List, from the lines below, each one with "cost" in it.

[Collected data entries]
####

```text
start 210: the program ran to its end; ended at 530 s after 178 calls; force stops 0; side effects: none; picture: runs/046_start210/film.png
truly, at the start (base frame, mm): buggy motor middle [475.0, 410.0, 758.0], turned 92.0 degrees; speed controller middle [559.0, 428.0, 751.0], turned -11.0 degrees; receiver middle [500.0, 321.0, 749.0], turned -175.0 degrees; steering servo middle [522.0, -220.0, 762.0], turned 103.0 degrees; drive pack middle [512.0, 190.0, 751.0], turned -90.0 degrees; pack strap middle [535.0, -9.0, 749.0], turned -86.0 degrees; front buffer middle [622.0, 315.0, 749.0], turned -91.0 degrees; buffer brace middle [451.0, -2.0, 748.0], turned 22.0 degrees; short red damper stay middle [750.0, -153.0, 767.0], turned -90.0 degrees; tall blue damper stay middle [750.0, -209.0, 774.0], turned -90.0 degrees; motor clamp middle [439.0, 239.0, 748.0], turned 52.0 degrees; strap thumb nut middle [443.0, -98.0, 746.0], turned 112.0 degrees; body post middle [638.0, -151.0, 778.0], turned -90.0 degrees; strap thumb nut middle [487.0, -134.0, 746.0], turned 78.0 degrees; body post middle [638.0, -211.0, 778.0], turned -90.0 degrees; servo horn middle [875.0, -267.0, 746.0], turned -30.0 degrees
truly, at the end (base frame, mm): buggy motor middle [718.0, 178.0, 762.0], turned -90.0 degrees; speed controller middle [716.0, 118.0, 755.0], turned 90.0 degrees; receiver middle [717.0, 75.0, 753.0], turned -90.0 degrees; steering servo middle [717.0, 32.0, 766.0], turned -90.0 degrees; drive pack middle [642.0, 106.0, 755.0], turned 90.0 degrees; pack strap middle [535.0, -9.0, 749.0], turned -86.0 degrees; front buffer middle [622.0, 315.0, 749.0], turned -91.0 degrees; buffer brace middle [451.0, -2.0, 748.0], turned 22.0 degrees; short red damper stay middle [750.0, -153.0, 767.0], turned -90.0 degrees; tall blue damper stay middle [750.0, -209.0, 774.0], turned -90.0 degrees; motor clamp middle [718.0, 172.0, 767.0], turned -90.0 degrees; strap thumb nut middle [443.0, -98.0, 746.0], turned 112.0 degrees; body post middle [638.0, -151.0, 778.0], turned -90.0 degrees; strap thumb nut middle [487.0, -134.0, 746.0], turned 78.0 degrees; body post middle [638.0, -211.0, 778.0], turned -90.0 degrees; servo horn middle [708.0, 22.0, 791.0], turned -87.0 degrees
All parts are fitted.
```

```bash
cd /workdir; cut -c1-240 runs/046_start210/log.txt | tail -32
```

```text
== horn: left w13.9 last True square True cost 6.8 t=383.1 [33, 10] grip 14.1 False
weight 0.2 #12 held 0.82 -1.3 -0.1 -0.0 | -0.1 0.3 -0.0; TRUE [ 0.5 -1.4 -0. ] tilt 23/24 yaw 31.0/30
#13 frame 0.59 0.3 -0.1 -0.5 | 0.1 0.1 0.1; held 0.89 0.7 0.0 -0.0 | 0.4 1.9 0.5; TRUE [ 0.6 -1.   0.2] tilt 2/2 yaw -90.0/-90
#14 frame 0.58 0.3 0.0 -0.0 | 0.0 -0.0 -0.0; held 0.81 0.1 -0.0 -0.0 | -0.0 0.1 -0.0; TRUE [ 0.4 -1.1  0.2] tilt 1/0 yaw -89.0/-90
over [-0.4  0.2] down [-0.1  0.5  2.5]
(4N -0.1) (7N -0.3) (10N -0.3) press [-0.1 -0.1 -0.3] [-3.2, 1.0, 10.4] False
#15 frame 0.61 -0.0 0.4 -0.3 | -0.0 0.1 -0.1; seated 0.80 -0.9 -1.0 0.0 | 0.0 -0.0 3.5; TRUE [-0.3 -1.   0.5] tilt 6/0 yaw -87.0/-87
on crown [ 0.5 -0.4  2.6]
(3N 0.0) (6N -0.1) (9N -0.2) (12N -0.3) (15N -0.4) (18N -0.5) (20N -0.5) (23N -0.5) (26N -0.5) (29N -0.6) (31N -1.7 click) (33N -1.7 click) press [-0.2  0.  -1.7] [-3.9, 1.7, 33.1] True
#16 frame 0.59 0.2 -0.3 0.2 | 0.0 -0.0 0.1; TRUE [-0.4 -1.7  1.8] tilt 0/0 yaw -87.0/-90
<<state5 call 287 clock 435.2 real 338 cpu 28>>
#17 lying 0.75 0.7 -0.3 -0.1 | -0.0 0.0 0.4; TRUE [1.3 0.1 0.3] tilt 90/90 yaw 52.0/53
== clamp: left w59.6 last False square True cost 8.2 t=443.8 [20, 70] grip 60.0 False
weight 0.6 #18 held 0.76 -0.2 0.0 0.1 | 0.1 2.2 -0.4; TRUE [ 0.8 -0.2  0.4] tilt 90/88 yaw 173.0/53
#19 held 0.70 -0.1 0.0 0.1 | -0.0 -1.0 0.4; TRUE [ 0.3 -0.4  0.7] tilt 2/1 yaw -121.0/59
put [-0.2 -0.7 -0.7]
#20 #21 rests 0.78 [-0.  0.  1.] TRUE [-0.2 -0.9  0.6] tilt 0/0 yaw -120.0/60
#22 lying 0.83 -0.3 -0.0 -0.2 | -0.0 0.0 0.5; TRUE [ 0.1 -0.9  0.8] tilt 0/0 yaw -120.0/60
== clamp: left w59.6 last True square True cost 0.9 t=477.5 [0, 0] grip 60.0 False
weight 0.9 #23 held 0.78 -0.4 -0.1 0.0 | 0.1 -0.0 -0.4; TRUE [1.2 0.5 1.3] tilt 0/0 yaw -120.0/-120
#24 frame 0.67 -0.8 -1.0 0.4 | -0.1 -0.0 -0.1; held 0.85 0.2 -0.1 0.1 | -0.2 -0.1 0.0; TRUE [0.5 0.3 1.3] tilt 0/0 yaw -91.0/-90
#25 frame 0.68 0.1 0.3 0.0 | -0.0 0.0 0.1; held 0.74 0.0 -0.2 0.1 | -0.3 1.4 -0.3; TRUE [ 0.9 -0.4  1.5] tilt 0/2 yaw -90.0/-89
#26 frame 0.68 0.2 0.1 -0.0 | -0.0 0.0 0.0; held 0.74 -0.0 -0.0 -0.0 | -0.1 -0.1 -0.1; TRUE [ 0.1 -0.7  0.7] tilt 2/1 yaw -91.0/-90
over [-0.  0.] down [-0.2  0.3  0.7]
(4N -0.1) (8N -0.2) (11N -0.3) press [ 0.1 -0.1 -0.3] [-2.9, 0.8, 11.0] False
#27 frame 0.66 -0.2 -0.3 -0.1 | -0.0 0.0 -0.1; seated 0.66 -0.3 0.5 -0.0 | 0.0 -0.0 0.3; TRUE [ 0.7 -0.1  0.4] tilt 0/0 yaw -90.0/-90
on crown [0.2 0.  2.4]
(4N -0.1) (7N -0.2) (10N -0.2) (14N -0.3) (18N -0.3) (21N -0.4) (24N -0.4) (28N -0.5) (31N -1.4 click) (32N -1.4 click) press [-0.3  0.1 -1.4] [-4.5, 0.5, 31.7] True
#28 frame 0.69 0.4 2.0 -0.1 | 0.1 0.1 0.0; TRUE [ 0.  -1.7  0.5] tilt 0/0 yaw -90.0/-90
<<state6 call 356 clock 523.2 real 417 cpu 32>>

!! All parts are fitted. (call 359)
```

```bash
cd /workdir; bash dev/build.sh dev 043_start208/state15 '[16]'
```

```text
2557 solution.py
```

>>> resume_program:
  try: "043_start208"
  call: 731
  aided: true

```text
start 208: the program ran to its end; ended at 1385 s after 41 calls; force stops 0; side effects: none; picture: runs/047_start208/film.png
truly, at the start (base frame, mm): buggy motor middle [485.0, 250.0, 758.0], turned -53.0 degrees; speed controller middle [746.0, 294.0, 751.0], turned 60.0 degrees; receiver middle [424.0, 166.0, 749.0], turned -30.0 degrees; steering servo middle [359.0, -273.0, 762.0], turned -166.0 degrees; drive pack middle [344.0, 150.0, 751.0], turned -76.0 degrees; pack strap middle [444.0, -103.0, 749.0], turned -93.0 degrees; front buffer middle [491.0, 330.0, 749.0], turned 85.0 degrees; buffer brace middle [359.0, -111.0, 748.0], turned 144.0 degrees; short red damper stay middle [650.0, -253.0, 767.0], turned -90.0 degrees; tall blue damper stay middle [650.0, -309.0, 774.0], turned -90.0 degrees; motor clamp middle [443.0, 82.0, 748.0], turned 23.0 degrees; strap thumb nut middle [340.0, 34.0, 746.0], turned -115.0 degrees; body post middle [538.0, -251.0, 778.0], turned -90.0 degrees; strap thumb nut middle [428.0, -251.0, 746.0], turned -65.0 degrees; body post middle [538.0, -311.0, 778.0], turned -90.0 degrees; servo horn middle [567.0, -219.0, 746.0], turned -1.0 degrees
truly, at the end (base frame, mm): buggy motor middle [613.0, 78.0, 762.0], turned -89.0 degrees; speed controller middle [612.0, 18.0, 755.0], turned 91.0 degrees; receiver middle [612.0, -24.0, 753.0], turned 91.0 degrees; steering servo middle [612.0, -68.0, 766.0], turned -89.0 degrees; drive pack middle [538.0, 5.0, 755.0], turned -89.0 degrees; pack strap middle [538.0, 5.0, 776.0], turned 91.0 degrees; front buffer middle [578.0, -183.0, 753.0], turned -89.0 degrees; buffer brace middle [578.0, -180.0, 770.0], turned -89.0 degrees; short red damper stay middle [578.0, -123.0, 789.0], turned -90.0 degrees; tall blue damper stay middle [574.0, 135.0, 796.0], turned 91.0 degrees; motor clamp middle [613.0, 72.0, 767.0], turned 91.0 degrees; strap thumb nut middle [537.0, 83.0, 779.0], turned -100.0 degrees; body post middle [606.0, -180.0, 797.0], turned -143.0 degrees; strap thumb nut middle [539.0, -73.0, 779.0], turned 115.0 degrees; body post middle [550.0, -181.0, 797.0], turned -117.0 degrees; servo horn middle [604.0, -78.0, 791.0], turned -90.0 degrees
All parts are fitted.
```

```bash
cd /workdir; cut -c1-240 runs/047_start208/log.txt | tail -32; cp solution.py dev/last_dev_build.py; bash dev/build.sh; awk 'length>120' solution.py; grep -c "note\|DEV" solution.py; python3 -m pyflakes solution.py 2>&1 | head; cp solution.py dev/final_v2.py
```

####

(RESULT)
== horn: left w13.9 last True square True cost 6.8 t=383.1 [33, 10] grip 14.1 False
== clamp: left w59.6 last False square True cost 8.2 t=443.8 [20, 70] grip 60.0 False
== clamp: left w59.6 last True square True cost 0.9 t=477.5 [0, 0] grip 60.0 False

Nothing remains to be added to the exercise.